SOHCAHTOA
SOHCAHTOA is the mnemonic for the three basic trig ratios: sin = O/H, cos = A/H, tan = O/A.
Essential for solving right triangles.
The Formulas
SOH: sin(θ) = Opposite / Hypotenuse
CAH: cos(θ) = Adjacent / Hypotenuse
TOA: tan(θ) = Opposite / Adjacent
SOHCAHTOA is a mnemonic for remembering the three basic trigonometric ratios.
These ratios only apply to right triangles (triangles with a 90° angle).
Variables
| Term | Meaning |
|---|---|
| θ | The angle you are working with (not the 90° angle) |
| Opposite | The side across from angle θ |
| Adjacent | The side next to angle θ (not the hypotenuse) |
| Hypotenuse | The longest side (opposite the 90° angle) |
How to Choose the Right Ratio
- Identify the angle you are working with
- Label the three sides as Opposite, Adjacent, and Hypotenuse
- Pick the ratio that uses the two sides you know (or the side you know and the one you need)
Example 1
In a right triangle, the angle is 35° and the hypotenuse is 20. Find the opposite side.
We know: angle = 35°, Hypotenuse = 20, we want Opposite
Use SOH: sin(35°) = Opposite / 20
Opposite = 20 × sin(35°) = 20 × 0.5736
Opposite ≈ 11.47
Example 2
A tree casts a shadow 15 m long. The angle of elevation to the top of the tree is 53°. How tall is the tree?
Adjacent = 15 m (shadow), angle = 53°, we want Opposite (tree height)
Use TOA: tan(53°) = Opposite / 15
Opposite = 15 × tan(53°) = 15 × 1.3270
The tree is approximately 19.91 m tall
When to Use It
Use SOHCAHTOA when:
- Working with a right triangle and you know one angle and one side
- Finding the height of objects using angles of elevation
- Calculating distances using angles of depression
- Solving any right triangle problem (for non-right triangles, use the Law of Sines or Law of Cosines)
Key Notes
- Mnemonic: SOH-CAH-TOA: sin θ = Opposite/Hypotenuse; cos θ = Adjacent/Hypotenuse; tan θ = Opposite/Adjacent. These ratios apply only in right triangles and only for the acute angles (not the 90° angle itself). The hypotenuse is always opposite the right angle.
- Which angle determines "opposite" and "adjacent": Opposite and adjacent are relative to the angle being evaluated, not fixed sides of the triangle.
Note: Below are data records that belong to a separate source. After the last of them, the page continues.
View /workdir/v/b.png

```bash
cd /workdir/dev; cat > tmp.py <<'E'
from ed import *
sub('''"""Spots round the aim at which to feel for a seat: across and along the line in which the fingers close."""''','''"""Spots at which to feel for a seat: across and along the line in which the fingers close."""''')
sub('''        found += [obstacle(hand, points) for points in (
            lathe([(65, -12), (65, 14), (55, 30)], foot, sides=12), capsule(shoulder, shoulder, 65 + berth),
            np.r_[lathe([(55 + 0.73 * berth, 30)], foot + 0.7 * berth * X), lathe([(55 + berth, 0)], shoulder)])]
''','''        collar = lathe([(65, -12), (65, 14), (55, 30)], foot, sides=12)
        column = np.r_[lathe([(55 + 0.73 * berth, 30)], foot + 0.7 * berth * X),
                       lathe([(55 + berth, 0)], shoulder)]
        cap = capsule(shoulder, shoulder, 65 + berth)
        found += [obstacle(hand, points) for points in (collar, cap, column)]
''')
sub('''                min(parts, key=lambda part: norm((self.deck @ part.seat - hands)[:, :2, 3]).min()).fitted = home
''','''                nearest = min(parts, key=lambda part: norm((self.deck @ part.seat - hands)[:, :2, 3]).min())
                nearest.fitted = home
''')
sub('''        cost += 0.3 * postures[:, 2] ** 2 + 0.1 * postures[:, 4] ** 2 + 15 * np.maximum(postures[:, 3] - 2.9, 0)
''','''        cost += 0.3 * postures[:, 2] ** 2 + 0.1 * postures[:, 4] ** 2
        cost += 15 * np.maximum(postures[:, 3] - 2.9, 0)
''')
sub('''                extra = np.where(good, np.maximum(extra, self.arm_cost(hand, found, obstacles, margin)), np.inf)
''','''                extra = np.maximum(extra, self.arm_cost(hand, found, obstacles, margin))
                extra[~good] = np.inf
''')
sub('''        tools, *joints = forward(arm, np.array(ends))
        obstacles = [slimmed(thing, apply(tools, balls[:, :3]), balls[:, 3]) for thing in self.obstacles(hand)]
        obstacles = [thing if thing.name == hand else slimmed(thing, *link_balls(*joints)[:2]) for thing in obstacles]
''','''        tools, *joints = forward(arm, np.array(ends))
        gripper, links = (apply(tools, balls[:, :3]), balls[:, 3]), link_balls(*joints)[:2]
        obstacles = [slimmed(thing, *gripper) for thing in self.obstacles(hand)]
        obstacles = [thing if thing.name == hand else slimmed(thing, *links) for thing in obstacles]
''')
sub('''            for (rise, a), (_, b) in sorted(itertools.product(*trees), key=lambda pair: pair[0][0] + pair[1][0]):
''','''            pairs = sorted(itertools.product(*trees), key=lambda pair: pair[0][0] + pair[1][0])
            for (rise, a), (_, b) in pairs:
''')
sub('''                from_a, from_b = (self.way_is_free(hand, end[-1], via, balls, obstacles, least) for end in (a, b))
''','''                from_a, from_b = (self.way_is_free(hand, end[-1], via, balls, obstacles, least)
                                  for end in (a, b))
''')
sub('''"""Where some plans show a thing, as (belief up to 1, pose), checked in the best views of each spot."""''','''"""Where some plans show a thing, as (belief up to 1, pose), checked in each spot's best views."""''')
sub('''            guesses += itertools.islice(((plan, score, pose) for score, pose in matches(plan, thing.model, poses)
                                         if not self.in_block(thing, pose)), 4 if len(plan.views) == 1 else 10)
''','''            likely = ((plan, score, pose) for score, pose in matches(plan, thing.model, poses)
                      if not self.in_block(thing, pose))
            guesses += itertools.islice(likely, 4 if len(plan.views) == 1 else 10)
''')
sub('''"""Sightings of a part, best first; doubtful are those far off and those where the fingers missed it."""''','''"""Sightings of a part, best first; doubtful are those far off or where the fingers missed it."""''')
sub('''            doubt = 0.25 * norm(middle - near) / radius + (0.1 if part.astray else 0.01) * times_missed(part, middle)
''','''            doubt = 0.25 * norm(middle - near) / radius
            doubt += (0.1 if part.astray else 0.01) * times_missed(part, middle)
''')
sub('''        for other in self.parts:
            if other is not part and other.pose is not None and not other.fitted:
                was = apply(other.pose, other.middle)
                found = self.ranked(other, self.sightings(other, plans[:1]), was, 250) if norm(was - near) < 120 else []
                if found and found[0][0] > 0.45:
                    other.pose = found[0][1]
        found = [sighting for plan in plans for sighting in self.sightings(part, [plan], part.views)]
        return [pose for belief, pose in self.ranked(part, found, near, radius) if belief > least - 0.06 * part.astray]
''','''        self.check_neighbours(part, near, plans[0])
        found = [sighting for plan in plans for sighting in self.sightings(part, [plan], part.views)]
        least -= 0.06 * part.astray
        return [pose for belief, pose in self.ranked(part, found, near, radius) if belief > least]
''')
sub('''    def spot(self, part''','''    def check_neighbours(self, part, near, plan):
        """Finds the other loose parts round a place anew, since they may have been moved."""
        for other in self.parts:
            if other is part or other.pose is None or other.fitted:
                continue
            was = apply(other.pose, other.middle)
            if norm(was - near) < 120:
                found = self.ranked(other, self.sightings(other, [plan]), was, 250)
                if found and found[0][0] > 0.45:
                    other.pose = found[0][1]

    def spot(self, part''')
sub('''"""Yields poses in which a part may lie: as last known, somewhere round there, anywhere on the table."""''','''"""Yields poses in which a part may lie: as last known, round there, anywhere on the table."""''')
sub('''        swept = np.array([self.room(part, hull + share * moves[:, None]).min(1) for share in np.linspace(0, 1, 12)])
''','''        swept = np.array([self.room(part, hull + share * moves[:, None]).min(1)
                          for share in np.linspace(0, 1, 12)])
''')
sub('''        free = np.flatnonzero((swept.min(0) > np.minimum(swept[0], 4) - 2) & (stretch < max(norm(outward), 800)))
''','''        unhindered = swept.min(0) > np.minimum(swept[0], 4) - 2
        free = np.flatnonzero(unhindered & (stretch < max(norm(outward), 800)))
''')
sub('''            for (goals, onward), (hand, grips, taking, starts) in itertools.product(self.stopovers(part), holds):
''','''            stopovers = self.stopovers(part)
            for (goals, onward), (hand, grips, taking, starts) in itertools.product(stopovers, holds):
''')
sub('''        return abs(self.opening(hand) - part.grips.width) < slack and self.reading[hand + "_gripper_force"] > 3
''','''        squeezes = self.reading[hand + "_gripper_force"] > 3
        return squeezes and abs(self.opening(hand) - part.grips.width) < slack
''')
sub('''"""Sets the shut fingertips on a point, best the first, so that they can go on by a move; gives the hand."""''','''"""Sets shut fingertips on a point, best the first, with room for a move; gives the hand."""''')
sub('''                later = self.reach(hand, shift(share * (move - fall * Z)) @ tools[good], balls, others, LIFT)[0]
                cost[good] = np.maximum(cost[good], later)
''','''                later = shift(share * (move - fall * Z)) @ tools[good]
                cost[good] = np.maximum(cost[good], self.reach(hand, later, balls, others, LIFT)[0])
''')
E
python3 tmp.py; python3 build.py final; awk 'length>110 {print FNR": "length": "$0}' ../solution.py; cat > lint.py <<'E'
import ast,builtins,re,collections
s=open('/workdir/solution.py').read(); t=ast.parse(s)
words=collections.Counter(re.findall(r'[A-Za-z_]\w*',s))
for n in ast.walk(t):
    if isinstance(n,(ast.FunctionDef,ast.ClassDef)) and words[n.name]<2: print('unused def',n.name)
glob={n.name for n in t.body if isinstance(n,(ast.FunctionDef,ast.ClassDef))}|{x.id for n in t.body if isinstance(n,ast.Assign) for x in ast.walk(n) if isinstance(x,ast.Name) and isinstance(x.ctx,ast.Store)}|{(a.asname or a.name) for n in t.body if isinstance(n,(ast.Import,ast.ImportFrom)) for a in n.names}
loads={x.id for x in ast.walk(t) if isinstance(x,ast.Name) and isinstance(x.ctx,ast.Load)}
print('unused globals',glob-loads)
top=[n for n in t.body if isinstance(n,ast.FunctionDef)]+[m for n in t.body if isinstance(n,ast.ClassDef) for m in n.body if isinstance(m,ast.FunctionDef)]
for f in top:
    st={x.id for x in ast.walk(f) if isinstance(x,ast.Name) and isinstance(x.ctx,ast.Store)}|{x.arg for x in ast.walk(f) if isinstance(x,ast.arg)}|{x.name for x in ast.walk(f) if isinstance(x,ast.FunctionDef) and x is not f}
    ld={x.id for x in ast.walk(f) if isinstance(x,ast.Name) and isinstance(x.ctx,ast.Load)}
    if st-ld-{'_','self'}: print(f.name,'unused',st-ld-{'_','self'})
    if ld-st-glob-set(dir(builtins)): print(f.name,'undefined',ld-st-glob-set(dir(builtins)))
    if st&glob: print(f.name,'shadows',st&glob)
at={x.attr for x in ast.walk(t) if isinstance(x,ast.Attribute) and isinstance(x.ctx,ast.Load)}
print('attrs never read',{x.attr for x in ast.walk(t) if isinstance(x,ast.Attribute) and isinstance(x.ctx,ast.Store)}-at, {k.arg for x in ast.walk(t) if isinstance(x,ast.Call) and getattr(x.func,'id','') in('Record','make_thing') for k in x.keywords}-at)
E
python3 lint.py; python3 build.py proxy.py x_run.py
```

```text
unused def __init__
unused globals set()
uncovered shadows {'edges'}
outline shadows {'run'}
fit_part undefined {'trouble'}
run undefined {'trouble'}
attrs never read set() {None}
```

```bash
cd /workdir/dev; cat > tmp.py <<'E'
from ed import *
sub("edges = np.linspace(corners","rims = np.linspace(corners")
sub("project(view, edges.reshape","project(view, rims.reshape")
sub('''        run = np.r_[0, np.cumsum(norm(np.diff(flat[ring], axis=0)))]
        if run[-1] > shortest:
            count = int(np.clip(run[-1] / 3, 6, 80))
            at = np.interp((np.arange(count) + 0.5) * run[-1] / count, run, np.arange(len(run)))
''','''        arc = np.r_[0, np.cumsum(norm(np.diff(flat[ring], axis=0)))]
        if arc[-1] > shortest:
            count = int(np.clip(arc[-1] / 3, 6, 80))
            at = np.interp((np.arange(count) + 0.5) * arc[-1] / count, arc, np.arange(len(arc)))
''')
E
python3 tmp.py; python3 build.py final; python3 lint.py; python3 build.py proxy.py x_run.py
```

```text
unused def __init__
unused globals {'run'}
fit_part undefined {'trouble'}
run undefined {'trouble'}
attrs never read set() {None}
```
For angle A, the opposite side is the one not touching angle A; the adjacent side is the one touching A that is not the hypotenuse.
- Finding angles with inverse trig: If sinθ = 0.5, then θ = arcsin(0.5) = 30°. Always check the context — arcsin returns values in [−90°, 90°], so the supplementary angle (180° − 30° = 150°) may also be a valid solution depending on the triangle's configuration.
- Extension to the unit circle: For any angle (not just acute), sin θ and cos θ are the y and x coordinates of the corresponding point on the unit circle. SOH-CAH-TOA is the special case for acute angles in a right triangle — consistent with but less general than the unit circle definition.
- Applications: SOHCAHTOA is used to find unknown sides or angles in right triangles: building heights (shadow and angle of elevation), GPS triangulation, ramp slope angles, staircase design (rise/run angle), navigation bearings, and as the entry point to all trigonometric reasoning in physics and engineering.